At a busy crossroads, I saw a naked baby on the pavement; the woman who seemed to be its mother was involved in a brawl. She had one of the few beautiful faces that I can remember seeing, but her left leg was bare to the buttock and eaten away by some disease. (She was no doubt a beggar and her affliction must have entitled her to such a lack of modesty.) She was angry with a man and heaping him with insults, hurling herself at him again and again, but held back each time by passers-by. After a while she resigned herself to squatting on the pavement and sobbing, all the while neglecting the child. I did not dare point the camera at her.

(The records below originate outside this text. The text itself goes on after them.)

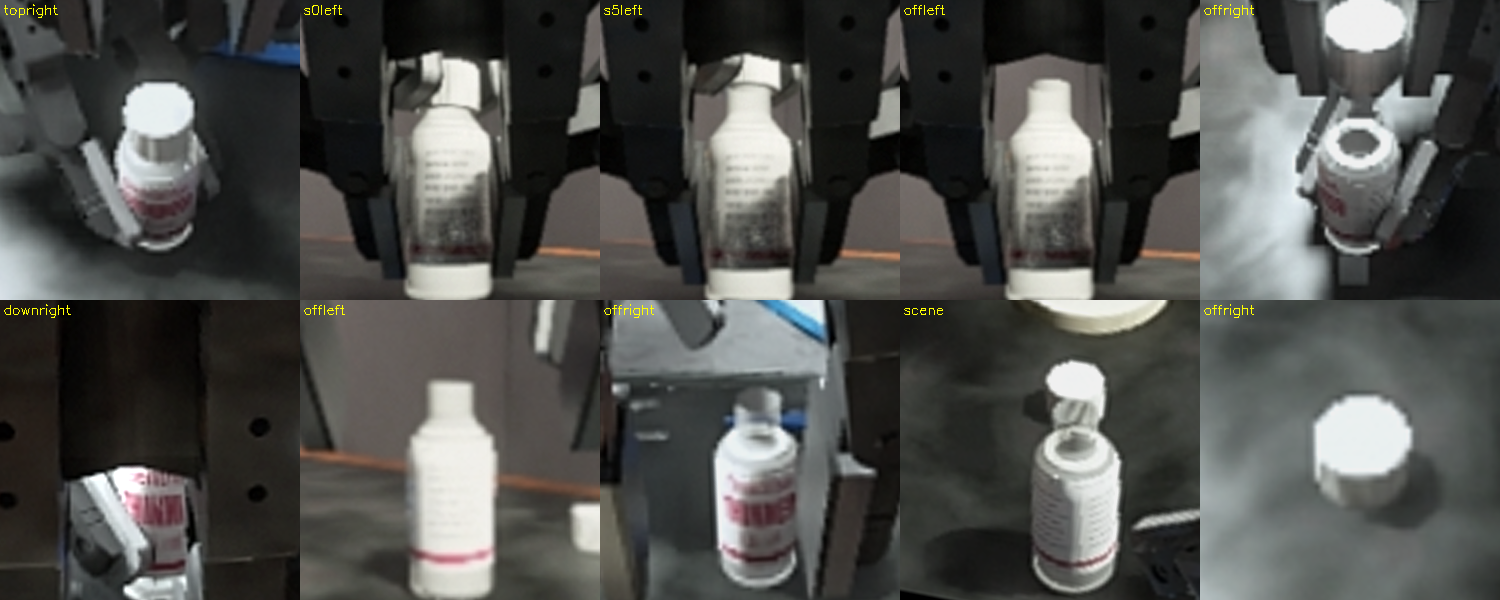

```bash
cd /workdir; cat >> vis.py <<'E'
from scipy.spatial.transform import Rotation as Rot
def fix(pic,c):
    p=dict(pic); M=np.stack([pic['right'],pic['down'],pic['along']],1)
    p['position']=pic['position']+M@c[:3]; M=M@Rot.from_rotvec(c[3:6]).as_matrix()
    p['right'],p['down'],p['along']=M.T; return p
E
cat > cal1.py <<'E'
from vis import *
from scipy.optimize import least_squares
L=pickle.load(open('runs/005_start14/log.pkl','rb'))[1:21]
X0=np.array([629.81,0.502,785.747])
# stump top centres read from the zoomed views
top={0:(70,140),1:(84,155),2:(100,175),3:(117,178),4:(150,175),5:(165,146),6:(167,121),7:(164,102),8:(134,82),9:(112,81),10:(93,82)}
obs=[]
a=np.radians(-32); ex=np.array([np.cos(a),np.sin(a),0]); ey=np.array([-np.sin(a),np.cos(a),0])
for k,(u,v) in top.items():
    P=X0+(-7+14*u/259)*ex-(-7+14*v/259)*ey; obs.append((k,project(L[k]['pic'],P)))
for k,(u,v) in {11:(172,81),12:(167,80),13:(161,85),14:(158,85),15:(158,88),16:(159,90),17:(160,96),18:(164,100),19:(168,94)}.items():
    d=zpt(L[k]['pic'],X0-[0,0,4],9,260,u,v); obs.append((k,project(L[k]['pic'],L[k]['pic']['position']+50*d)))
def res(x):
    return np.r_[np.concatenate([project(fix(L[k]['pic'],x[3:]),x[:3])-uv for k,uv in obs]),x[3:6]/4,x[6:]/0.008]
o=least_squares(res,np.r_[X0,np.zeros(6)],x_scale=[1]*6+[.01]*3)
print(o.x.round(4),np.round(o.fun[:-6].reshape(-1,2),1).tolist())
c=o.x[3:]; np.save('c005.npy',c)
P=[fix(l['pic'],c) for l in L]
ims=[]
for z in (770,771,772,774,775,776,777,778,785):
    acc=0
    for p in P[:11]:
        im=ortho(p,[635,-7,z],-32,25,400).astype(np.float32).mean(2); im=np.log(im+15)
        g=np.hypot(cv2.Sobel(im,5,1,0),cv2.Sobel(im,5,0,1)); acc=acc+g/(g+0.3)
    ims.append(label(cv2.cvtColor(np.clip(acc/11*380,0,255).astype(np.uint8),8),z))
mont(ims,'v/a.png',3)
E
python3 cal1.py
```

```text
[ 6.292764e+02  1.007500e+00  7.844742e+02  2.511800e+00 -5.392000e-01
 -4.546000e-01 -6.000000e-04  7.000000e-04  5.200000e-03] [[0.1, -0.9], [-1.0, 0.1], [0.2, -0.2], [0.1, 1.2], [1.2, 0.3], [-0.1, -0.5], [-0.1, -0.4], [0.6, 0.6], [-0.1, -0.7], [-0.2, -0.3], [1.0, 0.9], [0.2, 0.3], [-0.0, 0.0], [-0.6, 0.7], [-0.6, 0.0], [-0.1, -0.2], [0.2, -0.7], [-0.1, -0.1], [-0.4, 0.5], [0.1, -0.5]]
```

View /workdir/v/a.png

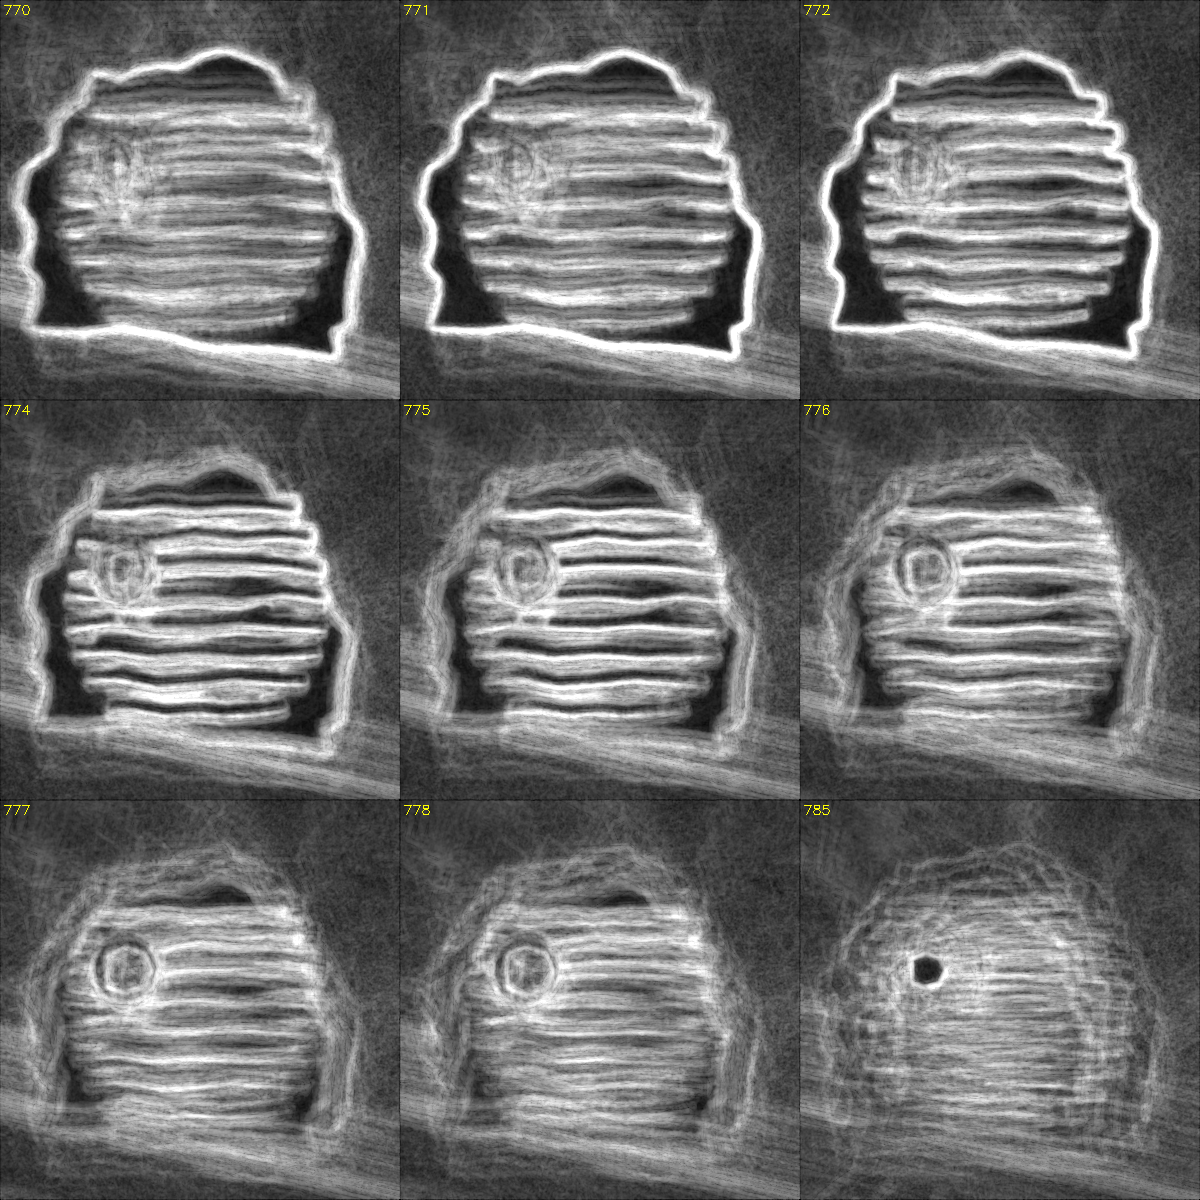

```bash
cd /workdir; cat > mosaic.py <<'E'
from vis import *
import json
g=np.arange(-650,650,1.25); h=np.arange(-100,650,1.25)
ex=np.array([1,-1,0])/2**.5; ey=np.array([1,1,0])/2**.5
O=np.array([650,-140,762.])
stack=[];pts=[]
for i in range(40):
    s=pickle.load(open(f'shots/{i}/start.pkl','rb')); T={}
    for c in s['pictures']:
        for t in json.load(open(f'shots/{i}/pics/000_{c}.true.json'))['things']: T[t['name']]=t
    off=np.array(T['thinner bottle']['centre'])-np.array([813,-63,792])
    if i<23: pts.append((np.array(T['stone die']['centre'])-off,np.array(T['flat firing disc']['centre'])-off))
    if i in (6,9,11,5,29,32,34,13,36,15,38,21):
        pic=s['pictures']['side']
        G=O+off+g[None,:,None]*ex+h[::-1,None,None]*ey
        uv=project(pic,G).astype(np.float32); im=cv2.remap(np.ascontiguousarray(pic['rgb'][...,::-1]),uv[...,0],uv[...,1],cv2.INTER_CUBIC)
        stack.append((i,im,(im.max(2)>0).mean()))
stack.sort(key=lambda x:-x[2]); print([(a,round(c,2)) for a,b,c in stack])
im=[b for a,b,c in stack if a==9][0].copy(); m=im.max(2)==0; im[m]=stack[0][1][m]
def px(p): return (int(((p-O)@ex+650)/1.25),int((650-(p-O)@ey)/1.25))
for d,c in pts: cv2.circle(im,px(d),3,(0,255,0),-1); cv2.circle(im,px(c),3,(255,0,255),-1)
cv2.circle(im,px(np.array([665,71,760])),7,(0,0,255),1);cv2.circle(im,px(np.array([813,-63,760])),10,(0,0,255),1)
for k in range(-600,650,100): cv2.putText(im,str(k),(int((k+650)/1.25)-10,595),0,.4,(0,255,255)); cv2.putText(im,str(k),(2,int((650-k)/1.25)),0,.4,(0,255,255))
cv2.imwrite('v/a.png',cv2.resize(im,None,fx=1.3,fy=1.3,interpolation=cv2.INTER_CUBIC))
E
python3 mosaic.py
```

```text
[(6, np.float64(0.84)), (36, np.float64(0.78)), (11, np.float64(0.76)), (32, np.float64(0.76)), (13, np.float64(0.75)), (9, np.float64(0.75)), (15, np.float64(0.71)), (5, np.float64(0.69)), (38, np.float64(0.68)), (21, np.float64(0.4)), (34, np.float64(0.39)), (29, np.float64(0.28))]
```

Besides, taking photographs in the street is not easy. When I'm only obstructed by children who insist on posing in front of my lens, I can keep them happy by pretending to click the shutter or, at worst, I can ask a policeman to move them on. (There are policemen everywhere, apparently under orders to be helpful to tourists). What bothers me more is the touchy patriotism of adults: they prevent me from photographing beggars, or veiled women, or small donkeys, or jam-packed trams, or bearded men, or even ragamuffins. These patriots surround me (often in a very kindly manner) and the spokesman of the group, usually a student or a retired civil servant, addresses me in good English, telling me that I should not sully the reputation of his country. So what am I to photograph? One morning, believing myself to be within limits, I took some photos of a residential complex in the suburbs-but I came up against the same objections. (In the event, my censors were not so wrong: the state of the buildings did not make good propaganda for the regime.) On another occasion, I tried to photograph the approach to a school but was prevented by the Principal who ran up in haste to explain that I needed written authorisation from the Ministry.


Needless to say, this doesn't stop me from taking photographs. I melt in by making myself look as if I'm in need of a few spare parts too: I avoid shaving, I let my shirt trail out of my jeans, I swap the Nikon for my old Leica wrapped in black tape. (In any case, centring the composition and focusing is too time-consuming on the Nikon: Egyptians are lively people, it only takes a fraction of a second for the children to stand between me and whatever interests me, or for the adults to wave prohibitively.) I set the aperture to 16 and the distance to two yards: this way, I can view and snap very fast, sometimes before being noticed. In any case I don't look so very different from them, I must only avoid betraying myself by my gait. So I try to walk slowly, without stopping to look about, without responding to their glances-or then only with an absent smile, as if my mind were elsewhere. Above all, I avoid looking as though I'm seeking anything in particular.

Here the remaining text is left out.